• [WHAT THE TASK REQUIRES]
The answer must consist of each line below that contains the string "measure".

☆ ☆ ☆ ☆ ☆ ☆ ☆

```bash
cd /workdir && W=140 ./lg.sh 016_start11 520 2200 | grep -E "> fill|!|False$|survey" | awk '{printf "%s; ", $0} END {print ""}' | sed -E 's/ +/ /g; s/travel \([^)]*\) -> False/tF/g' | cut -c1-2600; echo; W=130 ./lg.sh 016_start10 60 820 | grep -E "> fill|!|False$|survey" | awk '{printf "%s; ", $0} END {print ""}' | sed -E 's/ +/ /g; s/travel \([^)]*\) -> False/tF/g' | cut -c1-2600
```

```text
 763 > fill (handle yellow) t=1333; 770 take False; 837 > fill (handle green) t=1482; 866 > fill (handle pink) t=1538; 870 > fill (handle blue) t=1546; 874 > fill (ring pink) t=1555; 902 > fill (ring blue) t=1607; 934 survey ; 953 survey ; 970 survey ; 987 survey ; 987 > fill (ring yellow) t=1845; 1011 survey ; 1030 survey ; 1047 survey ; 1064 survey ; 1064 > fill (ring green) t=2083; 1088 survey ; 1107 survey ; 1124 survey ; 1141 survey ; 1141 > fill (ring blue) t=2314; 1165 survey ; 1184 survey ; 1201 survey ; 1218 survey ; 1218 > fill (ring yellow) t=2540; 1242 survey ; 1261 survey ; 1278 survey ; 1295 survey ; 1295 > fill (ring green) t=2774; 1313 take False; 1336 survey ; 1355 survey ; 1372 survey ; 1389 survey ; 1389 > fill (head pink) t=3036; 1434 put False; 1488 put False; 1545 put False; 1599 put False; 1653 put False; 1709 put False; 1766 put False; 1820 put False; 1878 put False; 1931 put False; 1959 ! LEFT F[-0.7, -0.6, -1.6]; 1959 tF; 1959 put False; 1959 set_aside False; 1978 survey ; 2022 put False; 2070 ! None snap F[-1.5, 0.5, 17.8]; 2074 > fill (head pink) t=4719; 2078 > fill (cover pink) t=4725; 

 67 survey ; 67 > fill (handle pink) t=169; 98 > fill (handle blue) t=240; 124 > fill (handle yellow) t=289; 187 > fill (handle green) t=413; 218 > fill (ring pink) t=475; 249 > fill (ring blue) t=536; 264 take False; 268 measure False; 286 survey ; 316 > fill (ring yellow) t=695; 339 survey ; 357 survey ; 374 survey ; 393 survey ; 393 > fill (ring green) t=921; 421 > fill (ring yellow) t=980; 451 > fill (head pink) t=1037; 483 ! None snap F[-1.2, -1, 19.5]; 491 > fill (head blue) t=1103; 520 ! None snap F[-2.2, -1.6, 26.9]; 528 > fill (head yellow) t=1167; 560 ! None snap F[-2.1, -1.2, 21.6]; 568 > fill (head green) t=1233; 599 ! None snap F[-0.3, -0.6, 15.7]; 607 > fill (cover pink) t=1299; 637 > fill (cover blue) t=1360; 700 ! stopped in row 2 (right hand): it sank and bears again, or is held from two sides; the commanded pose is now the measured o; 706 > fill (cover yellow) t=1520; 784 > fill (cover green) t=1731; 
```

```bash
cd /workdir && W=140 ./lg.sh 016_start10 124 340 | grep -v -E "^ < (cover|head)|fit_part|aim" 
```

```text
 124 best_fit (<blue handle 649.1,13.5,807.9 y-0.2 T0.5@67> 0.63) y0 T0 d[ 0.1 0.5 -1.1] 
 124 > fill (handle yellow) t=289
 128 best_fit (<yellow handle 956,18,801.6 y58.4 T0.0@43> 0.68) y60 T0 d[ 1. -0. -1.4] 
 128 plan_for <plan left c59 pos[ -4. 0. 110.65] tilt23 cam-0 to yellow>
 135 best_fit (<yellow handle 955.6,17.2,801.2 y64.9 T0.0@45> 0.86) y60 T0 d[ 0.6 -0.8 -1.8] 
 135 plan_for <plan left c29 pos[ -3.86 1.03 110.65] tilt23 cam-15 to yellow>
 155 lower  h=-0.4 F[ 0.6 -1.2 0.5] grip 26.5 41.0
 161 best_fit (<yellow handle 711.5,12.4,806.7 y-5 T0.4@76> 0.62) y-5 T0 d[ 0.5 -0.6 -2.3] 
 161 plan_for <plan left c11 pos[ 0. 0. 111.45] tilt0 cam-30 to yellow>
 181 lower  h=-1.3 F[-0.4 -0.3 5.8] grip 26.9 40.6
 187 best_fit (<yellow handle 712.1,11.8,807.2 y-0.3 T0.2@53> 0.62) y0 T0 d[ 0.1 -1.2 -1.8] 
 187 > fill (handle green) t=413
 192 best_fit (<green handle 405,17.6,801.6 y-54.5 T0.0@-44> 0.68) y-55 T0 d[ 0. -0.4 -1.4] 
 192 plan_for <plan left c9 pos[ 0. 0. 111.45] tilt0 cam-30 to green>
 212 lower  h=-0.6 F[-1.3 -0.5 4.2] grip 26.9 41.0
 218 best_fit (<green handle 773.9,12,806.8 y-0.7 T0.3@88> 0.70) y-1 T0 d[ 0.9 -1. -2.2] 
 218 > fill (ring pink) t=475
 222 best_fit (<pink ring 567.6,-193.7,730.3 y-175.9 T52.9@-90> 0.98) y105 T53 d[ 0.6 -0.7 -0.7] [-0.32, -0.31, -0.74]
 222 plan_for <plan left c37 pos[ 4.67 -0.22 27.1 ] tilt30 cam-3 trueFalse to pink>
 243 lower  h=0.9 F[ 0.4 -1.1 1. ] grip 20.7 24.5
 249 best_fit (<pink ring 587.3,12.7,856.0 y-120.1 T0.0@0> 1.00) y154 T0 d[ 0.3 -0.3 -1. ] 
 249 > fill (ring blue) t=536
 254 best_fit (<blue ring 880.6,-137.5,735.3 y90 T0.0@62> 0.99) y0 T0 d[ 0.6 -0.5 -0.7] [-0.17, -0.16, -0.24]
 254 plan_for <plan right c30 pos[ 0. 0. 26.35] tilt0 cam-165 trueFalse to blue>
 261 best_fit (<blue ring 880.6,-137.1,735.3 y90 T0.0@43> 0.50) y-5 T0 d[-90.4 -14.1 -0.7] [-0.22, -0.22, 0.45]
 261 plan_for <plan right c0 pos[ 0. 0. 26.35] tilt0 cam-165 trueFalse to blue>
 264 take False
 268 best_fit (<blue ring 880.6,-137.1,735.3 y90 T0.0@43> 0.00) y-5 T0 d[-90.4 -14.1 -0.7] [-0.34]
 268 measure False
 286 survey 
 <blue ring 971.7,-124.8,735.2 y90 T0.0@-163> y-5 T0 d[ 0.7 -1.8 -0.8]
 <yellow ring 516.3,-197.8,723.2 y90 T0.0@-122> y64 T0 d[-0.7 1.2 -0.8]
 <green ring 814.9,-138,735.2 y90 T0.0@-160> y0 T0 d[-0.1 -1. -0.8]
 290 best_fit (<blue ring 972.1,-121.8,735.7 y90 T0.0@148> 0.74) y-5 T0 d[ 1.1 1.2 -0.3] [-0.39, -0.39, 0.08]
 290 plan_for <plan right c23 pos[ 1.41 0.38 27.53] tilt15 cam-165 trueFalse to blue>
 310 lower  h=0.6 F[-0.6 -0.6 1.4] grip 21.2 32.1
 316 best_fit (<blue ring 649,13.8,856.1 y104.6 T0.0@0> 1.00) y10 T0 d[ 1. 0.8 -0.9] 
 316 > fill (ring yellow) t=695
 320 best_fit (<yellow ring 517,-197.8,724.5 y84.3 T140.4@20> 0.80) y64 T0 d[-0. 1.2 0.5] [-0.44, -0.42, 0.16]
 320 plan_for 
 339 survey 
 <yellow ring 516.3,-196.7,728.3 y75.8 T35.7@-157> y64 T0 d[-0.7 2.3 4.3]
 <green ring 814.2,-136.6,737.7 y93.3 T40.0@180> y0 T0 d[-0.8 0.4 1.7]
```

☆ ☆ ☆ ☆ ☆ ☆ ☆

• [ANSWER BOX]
 67 survey ; 67 > fill (handle pink) t=169; 98 > fill (handle blue) t=240; 124 > fill (handle yellow) t=289; 187 > fill (handle green) t=413; 218 > fill (ring pink) t=475; 249 > fill (ring blue) t=536; 264 take False; 268 measure False; 286 survey ; 316 > fill (ring yellow) t=695; 339 survey ; 357 survey ; 374 survey ; 393 survey ; 393 > fill (ring green) t=921; 421 > fill (ring yellow) t=980; 451 > fill (head pink) t=1037; 483 ! None snap F[-1.2, -1, 19.5]; 491 > fill (head blue) t=1103; 520 ! None snap F[-2.2, -1.6, 26.9]; 528 > fill (head yellow) t=1167; 560 ! None snap F[-2.1, -1.2, 21.6]; 568 > fill (head green) t=1233; 599 ! None snap F[-0.3, -0.6, 15.7]; 607 > fill (cover pink) t=1299; 637 > fill (cover blue) t=1360; 700 ! stopped in row 2 (right hand): it sank and bears again, or is held from two sides; the commanded pose is now the measured o; 706 > fill (cover yellow) t=1520; 784 > fill (cover green) t=1731; 
 268 measure False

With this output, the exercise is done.